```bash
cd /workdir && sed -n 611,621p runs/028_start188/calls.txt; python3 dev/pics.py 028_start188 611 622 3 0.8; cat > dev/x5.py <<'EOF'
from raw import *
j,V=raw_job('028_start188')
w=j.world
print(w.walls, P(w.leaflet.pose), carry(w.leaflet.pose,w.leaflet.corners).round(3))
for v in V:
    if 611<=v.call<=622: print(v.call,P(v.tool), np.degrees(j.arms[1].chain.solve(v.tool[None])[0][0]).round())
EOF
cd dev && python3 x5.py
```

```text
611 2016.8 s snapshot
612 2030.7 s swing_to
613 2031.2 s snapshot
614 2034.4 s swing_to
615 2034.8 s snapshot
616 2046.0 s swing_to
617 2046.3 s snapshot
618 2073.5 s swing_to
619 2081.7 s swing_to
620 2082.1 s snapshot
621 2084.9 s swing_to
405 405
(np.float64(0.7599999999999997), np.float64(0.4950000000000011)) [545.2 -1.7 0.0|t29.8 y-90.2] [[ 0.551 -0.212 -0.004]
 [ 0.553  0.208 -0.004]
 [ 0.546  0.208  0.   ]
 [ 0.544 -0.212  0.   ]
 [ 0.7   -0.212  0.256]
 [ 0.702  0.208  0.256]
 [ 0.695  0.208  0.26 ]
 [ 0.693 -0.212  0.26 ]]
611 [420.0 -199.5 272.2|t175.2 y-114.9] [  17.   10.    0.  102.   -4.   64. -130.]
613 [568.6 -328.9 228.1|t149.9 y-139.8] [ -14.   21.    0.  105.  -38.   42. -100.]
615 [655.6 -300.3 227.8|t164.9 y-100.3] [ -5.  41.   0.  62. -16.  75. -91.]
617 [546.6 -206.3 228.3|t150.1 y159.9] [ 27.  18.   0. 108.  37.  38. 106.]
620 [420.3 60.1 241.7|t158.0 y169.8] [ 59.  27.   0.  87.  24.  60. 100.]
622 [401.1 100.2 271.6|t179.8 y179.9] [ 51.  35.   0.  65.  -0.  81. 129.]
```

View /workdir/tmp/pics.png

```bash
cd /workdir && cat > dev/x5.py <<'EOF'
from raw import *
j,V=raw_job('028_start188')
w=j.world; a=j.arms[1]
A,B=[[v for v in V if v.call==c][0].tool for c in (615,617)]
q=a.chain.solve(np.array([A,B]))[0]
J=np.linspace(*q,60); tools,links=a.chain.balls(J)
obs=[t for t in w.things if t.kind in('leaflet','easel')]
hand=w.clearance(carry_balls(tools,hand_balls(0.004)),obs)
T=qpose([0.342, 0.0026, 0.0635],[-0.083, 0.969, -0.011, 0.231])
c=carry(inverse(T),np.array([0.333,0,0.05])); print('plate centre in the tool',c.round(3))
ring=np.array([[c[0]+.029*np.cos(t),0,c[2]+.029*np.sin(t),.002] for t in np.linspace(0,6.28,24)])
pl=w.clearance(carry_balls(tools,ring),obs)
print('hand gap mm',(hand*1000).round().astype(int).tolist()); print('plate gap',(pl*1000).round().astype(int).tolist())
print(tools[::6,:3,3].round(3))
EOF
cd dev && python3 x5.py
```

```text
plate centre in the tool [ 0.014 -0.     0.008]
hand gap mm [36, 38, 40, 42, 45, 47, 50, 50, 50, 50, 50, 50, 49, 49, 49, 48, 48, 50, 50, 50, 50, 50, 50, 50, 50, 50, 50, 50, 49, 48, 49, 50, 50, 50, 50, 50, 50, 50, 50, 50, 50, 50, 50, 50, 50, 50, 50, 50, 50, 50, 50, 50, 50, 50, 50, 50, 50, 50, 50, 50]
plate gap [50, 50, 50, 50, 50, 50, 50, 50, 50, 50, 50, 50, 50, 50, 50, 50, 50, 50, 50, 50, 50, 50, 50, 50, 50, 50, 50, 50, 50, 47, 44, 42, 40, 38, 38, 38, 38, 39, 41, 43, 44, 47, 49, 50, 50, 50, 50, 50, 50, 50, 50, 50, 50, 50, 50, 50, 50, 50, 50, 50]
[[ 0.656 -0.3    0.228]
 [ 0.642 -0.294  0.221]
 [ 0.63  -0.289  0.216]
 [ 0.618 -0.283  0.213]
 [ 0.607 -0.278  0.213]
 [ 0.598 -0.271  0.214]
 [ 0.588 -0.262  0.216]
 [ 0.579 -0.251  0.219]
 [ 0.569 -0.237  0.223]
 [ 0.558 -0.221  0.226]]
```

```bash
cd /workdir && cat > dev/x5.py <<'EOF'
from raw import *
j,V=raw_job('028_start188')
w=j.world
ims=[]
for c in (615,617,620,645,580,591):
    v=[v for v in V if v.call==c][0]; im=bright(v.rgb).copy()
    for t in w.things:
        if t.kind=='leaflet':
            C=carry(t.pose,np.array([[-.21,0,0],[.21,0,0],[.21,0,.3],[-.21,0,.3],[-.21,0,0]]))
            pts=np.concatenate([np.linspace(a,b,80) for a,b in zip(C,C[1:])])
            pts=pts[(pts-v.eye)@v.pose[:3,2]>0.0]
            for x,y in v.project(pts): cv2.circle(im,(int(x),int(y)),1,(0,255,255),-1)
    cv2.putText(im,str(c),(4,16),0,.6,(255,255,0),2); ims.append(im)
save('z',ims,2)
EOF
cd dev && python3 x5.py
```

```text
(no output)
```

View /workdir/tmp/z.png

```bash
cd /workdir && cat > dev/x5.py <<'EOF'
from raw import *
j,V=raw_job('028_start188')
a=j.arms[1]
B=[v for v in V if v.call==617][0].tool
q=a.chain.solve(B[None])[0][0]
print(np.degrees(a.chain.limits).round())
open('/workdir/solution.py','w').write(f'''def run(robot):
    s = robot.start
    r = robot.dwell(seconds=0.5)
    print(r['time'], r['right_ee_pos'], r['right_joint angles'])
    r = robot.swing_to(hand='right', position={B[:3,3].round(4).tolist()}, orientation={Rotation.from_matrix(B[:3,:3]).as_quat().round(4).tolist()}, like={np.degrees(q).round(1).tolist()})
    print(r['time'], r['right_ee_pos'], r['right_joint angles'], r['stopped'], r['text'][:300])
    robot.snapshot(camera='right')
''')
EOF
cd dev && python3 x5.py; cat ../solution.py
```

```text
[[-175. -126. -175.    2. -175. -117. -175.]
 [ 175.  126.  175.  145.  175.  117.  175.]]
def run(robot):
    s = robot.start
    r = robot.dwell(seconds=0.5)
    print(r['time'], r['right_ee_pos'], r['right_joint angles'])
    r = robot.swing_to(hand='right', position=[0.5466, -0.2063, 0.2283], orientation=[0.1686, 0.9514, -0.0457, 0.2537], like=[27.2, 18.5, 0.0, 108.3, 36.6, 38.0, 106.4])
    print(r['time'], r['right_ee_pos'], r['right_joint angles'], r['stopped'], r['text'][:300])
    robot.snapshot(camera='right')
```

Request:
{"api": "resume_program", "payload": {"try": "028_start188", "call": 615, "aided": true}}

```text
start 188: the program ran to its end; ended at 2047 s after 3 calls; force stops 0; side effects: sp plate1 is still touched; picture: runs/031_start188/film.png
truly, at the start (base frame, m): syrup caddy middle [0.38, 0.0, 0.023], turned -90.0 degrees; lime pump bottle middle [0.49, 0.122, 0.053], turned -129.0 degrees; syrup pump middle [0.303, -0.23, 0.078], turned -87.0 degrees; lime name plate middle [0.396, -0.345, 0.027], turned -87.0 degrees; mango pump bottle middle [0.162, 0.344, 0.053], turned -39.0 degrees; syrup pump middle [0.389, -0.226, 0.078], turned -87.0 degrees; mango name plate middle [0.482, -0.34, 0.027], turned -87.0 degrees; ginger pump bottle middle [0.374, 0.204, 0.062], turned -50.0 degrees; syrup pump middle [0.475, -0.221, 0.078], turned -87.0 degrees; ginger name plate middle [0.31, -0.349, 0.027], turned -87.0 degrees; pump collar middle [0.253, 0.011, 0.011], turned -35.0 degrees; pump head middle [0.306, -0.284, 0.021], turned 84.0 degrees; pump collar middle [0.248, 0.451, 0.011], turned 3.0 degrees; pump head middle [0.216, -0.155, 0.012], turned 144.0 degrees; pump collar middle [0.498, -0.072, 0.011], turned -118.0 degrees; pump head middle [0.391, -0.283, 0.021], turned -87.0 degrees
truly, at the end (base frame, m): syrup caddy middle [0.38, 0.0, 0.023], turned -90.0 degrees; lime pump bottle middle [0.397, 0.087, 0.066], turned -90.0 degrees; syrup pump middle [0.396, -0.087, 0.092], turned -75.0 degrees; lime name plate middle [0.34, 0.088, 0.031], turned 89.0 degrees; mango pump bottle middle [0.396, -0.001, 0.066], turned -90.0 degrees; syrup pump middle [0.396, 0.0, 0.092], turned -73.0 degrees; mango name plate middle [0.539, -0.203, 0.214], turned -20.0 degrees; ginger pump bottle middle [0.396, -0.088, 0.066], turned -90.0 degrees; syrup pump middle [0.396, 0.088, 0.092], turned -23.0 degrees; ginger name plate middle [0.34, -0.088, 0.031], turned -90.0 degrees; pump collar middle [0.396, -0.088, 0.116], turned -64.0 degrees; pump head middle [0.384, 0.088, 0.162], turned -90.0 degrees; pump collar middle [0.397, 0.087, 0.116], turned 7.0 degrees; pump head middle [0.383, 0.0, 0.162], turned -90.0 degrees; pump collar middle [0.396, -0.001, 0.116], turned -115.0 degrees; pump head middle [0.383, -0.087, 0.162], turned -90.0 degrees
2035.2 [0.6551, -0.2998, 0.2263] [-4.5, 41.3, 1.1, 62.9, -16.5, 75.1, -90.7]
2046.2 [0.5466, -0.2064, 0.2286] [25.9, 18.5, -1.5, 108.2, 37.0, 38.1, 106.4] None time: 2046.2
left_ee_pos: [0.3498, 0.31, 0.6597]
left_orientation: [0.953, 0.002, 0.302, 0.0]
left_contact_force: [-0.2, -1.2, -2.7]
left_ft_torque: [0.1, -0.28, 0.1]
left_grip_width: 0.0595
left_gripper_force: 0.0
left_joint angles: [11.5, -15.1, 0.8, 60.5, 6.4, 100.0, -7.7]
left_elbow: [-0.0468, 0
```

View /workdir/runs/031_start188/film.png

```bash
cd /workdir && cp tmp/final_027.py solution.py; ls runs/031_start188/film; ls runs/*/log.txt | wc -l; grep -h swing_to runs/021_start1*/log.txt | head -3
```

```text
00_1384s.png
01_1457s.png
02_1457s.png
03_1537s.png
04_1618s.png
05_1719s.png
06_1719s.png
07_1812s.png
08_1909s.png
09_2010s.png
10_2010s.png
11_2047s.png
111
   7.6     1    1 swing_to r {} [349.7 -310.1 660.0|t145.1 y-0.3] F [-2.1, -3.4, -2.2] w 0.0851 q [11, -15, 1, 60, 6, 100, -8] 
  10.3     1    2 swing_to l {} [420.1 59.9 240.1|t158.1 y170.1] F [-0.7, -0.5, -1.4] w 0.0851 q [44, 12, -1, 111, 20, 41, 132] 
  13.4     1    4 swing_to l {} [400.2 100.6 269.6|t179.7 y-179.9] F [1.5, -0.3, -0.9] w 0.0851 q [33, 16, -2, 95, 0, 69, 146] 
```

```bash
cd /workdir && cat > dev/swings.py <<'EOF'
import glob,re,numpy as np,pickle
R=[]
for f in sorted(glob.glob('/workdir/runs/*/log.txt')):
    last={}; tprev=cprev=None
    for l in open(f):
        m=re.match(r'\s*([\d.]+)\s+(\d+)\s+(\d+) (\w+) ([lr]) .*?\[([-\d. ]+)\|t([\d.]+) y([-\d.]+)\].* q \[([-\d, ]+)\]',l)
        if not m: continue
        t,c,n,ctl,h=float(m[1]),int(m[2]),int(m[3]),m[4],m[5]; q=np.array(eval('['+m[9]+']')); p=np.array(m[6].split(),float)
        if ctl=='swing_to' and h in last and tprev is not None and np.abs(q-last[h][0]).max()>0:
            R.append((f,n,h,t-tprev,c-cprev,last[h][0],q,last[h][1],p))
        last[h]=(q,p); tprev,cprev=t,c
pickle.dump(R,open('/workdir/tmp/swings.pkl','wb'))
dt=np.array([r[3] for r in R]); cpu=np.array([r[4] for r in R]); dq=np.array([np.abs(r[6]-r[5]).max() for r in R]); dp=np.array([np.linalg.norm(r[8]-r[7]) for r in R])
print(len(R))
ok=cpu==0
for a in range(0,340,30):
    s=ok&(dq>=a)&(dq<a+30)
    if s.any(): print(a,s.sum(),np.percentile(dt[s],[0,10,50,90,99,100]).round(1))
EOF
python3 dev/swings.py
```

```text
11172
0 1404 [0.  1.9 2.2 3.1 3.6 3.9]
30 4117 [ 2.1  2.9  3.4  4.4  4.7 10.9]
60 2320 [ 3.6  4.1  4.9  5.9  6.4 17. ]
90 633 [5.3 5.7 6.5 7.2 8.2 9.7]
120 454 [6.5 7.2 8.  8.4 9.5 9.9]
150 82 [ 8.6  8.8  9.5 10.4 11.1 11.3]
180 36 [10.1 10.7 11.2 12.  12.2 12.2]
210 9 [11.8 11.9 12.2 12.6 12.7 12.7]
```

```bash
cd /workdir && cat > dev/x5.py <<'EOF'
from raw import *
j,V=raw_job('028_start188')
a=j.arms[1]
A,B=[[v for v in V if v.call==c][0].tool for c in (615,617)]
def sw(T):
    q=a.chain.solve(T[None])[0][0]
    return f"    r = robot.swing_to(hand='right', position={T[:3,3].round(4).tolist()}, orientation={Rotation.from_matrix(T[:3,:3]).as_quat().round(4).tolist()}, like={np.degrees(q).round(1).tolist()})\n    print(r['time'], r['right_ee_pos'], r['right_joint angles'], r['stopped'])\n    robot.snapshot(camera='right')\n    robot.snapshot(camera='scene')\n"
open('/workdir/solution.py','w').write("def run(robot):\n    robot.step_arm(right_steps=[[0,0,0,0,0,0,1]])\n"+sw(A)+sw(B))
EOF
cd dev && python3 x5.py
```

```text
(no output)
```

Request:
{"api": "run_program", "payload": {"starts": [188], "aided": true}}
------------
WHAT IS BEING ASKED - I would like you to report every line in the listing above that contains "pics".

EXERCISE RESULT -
cd /workdir && sed -n 611,621p runs/028_start188/calls.txt; python3 dev/pics.py 028_start188 611 622 3 0.8; cat > dev/x5.py <<'EOF'
View /workdir/tmp/pics.png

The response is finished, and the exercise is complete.